Das zwingt die Organisation dazu, nach neuen Quellen zu suchen, um ihre Hilfsaktionen zu finanzieren, denn die staatlichen Zuwendungen sind in den letzten Jahren um sage und schreibe zwei Drittel gekürzt worden. Trotzdem hat das Rote Kreuz auf dem Archipel mehr als 40.000 Personen in extremer Notlage geholfen.

„Die Solidarität der Canarios hat insbesondere in den letzten Jahren der Krise beachtlich zugenommen. Denn trotz der enormen Kürzungen der öffentlichen Mittel um rund 65 Prozent, konnte das Rote Kreuz die gestiegenen Anforderungen erfüllen und doppelt so viele Menschen unterstützen. Das war nur dank der Spenden von Unternehmen und Privatpersonen, Mitgliedsbeiträgen und freiwilligen Helfern möglich.“

Die Hilfsbereitschaft der Menschen hier auf den Inseln sei so groß, dass Personen, welche die Hilfe des Roten Kreuzes in Anspruch nehmen, dann ihrerseits als freiwillige Helfer mitarbeiten. Sie setzen sich für die Menschen ein, die sich in der gleichen Situation befinden wie sie selbst, lobte Gerardo Mesa Noda.

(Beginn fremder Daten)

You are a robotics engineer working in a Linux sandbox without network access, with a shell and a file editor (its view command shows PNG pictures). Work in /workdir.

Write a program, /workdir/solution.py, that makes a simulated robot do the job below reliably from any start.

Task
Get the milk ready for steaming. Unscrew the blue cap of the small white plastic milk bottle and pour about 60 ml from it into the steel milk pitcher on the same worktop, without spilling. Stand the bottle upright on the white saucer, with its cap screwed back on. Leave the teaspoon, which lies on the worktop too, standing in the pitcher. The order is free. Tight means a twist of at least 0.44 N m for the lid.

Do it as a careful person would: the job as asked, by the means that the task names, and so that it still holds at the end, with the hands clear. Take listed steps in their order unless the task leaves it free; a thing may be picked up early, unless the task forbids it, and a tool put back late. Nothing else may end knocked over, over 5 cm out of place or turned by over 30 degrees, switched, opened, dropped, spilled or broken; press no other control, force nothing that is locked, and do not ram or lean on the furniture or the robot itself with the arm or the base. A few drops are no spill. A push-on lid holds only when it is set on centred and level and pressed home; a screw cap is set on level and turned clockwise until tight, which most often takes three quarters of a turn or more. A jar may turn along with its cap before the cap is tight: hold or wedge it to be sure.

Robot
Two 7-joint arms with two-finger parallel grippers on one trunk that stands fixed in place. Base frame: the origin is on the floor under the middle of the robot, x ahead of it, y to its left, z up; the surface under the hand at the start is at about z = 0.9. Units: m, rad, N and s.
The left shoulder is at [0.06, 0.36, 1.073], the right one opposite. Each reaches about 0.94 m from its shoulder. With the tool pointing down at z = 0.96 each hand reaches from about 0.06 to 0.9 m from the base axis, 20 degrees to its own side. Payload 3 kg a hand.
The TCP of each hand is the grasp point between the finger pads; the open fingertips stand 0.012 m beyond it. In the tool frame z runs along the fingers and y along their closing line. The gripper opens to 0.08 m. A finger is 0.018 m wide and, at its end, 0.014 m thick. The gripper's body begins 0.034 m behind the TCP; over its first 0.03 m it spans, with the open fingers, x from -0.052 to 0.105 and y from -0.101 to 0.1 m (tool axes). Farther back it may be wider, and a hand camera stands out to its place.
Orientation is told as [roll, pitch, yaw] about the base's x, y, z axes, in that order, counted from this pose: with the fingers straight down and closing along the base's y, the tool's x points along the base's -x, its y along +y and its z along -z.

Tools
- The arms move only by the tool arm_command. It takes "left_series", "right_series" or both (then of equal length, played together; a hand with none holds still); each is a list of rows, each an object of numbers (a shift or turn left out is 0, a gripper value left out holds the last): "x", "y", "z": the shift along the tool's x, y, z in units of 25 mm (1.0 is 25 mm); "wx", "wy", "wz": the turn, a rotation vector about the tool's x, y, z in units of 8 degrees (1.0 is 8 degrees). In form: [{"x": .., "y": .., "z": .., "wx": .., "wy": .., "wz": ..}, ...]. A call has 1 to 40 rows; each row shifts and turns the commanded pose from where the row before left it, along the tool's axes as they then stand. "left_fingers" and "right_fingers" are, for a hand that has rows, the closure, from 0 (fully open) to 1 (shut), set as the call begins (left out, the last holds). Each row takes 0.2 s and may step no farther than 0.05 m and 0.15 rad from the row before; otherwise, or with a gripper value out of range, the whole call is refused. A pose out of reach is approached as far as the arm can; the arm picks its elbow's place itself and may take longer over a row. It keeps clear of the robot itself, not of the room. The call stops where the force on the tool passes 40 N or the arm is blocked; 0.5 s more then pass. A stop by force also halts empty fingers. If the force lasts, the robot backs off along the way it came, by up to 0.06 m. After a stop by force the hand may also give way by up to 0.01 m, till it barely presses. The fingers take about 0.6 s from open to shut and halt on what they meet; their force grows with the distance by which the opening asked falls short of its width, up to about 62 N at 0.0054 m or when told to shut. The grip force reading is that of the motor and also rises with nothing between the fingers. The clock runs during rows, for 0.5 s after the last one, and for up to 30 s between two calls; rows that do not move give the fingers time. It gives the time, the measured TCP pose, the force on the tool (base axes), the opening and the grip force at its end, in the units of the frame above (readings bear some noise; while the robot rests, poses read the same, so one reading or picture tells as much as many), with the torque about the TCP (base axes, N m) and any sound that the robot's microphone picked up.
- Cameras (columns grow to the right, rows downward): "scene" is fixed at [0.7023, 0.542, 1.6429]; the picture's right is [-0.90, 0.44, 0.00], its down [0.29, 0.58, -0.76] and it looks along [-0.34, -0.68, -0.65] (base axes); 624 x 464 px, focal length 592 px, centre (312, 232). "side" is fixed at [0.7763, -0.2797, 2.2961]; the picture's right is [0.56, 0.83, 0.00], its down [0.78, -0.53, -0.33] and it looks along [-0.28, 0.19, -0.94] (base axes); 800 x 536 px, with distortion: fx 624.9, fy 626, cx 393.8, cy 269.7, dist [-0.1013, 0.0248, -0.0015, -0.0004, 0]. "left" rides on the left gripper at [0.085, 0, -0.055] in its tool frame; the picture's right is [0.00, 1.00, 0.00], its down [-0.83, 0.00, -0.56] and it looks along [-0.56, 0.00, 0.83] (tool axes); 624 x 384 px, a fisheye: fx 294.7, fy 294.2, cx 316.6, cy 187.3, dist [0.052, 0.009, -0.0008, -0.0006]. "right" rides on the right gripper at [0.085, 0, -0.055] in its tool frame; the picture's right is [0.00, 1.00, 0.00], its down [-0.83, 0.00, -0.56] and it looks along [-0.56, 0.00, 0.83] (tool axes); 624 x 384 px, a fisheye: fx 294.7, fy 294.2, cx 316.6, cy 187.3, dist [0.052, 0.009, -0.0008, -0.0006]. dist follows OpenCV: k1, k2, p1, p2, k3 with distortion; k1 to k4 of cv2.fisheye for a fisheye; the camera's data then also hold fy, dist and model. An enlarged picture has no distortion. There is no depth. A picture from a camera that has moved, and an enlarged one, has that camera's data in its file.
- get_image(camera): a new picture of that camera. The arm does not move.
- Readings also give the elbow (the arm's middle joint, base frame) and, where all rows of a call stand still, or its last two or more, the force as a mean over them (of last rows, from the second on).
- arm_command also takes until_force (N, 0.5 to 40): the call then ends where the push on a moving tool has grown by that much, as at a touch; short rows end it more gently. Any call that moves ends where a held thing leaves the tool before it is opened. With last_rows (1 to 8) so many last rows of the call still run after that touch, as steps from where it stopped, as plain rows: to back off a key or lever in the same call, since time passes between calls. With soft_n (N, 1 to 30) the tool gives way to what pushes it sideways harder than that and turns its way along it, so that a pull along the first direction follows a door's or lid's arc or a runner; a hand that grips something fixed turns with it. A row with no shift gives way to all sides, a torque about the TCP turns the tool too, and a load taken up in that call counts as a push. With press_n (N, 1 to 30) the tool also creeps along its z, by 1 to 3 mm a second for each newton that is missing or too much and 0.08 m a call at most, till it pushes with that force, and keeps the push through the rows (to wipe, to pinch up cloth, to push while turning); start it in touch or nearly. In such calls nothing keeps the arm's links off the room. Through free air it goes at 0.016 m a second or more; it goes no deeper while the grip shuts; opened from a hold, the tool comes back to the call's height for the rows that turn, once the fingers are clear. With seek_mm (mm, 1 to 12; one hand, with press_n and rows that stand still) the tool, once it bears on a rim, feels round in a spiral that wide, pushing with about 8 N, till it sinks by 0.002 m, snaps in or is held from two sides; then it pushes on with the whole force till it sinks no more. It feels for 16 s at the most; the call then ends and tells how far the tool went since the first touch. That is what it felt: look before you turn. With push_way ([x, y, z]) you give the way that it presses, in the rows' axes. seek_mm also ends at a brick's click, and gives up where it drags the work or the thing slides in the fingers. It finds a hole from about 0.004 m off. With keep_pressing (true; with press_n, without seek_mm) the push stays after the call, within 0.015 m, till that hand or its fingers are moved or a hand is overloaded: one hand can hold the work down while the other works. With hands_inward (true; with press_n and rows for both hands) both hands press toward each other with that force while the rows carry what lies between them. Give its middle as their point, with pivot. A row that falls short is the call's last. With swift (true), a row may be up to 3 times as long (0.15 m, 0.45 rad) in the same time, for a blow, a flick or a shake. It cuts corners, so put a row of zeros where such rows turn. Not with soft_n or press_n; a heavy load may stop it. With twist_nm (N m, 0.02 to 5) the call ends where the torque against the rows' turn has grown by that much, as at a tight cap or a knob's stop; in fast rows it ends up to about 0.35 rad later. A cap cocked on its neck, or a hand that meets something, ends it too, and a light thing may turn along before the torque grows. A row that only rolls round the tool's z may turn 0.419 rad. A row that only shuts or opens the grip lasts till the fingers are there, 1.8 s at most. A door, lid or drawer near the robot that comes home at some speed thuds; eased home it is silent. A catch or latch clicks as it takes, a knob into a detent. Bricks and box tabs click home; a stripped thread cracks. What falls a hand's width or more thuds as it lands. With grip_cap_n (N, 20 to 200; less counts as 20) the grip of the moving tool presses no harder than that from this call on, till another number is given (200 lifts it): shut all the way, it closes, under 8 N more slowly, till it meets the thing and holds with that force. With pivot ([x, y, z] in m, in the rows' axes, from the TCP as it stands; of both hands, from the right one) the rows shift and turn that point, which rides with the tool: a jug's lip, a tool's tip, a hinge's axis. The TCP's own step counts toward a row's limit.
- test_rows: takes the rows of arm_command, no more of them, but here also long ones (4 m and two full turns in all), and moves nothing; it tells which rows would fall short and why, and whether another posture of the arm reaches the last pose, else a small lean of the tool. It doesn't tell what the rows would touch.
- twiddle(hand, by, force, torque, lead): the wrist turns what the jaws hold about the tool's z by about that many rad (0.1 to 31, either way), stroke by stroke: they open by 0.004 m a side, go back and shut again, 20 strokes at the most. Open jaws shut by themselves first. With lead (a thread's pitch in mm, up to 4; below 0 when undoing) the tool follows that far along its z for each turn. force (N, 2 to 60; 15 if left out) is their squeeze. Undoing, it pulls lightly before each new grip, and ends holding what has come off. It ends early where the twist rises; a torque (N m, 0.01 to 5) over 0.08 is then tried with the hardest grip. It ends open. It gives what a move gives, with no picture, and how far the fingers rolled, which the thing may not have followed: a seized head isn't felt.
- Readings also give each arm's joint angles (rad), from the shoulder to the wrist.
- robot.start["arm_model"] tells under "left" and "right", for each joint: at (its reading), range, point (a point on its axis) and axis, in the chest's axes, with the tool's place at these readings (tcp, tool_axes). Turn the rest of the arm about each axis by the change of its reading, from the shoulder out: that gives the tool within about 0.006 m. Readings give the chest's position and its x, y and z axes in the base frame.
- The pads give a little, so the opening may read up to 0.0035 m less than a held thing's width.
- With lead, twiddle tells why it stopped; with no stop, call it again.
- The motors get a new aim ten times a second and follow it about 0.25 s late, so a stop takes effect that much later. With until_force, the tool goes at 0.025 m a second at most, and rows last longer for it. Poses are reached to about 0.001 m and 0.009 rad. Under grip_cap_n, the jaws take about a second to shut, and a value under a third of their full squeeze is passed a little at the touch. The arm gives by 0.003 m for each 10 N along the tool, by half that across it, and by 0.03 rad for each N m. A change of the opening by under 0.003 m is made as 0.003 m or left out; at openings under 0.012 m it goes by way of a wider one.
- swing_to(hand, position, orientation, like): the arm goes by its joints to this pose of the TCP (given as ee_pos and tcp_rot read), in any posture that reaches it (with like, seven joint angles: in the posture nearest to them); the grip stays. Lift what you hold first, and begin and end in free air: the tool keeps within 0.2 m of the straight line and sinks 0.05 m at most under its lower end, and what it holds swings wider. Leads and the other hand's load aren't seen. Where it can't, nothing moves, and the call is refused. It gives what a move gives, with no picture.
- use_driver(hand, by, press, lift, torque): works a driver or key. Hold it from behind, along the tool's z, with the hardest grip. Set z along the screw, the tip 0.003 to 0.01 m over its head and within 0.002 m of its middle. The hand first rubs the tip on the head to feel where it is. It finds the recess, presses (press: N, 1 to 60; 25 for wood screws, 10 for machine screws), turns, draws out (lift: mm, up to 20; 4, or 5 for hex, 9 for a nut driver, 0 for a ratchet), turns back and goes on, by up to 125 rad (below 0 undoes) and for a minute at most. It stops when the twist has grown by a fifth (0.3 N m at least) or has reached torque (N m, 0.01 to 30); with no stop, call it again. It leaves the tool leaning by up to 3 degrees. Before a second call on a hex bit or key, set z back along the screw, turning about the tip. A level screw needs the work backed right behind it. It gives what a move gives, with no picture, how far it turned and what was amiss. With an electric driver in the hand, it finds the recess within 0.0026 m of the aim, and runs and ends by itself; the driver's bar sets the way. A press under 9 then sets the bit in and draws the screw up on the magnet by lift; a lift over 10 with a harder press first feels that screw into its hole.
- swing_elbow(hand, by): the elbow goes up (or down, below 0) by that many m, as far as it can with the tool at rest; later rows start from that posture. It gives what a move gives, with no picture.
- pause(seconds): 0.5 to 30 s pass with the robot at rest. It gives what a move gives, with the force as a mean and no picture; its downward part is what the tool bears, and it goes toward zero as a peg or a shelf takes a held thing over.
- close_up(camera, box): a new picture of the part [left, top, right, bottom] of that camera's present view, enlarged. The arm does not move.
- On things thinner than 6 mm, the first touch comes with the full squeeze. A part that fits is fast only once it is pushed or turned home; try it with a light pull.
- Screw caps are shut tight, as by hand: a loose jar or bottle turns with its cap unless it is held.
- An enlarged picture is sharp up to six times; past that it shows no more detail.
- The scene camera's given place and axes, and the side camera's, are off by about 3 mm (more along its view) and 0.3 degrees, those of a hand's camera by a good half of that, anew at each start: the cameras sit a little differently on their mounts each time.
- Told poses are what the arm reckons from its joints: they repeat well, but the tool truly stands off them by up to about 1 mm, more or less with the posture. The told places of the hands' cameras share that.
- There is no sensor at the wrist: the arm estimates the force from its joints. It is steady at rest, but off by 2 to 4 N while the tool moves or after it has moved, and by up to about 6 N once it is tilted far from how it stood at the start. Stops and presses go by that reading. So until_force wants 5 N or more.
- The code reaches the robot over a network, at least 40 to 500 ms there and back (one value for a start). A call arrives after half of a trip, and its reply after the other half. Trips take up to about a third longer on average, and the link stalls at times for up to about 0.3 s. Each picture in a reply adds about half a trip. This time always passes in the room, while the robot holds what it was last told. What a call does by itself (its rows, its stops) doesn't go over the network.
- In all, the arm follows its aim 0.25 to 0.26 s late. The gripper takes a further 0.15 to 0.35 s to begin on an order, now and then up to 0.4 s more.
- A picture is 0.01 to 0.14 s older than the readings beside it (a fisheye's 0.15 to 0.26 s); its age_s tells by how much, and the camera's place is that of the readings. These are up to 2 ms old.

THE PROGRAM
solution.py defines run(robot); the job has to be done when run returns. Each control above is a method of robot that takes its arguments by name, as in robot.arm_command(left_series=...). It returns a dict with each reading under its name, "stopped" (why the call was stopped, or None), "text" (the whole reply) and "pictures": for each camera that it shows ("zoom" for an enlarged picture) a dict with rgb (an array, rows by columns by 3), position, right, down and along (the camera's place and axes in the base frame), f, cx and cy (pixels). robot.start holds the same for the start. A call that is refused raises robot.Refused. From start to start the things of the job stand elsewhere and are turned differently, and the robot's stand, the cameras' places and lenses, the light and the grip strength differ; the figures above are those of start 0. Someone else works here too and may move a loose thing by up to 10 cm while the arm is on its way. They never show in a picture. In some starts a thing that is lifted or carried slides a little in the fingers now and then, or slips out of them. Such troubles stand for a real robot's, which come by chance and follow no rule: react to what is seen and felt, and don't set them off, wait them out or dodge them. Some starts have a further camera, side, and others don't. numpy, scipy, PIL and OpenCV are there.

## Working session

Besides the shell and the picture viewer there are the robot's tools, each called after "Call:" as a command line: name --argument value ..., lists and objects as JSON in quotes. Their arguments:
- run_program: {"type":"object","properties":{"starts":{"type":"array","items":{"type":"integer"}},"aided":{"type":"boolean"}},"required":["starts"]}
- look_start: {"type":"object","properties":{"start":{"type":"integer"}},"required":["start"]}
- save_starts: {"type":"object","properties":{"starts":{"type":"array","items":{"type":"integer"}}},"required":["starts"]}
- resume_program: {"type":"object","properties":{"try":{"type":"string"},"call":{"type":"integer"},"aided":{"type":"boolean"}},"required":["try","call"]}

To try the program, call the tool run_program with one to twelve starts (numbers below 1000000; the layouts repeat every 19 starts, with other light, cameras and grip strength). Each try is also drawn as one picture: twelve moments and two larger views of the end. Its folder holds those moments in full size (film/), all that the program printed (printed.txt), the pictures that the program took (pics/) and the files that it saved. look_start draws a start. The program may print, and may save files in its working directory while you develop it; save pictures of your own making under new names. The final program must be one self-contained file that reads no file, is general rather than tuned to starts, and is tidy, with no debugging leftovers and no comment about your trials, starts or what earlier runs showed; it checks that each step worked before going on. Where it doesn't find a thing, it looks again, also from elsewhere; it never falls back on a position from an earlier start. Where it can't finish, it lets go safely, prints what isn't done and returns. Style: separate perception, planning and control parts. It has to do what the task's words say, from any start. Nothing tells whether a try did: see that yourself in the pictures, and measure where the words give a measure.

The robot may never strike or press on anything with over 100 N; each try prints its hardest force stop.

Bedauerlicherweise habe die Institution viele zahlende Mitglieder verloren, die selbst nicht mehr genug für ihren Lebensunterhalt haben. Doch es gab neue Beitritte, Mitglieder die ihren Beitrag freiwillig erhöht haben…, „und viele Menschen kaufen die Lose für die jährliche Gold-Lotterie de Roten Kreuzes nicht wegen eines möglichen Gewinns, sondern um die gute Sache zu unterstützen“, erklärte er erfreut.

Doch trotz des guten Willens der Canarios, in Krisensituation einzuspringen, ist für den Präsidenten ein Arbeitsplatz der einzige Weg aus der Krise.

Deshalb bietet seine Organisation Fortbildungskurse an, hilft bei der Anfertigung von Bewerbungsunterlagen, verhandelt mit Firmen über die Bereitstellung von Arbeitsstellen. „Nur so schützt man die Menschen vor der sozialen Ausgrenzung“, unterstrich er mehrfach.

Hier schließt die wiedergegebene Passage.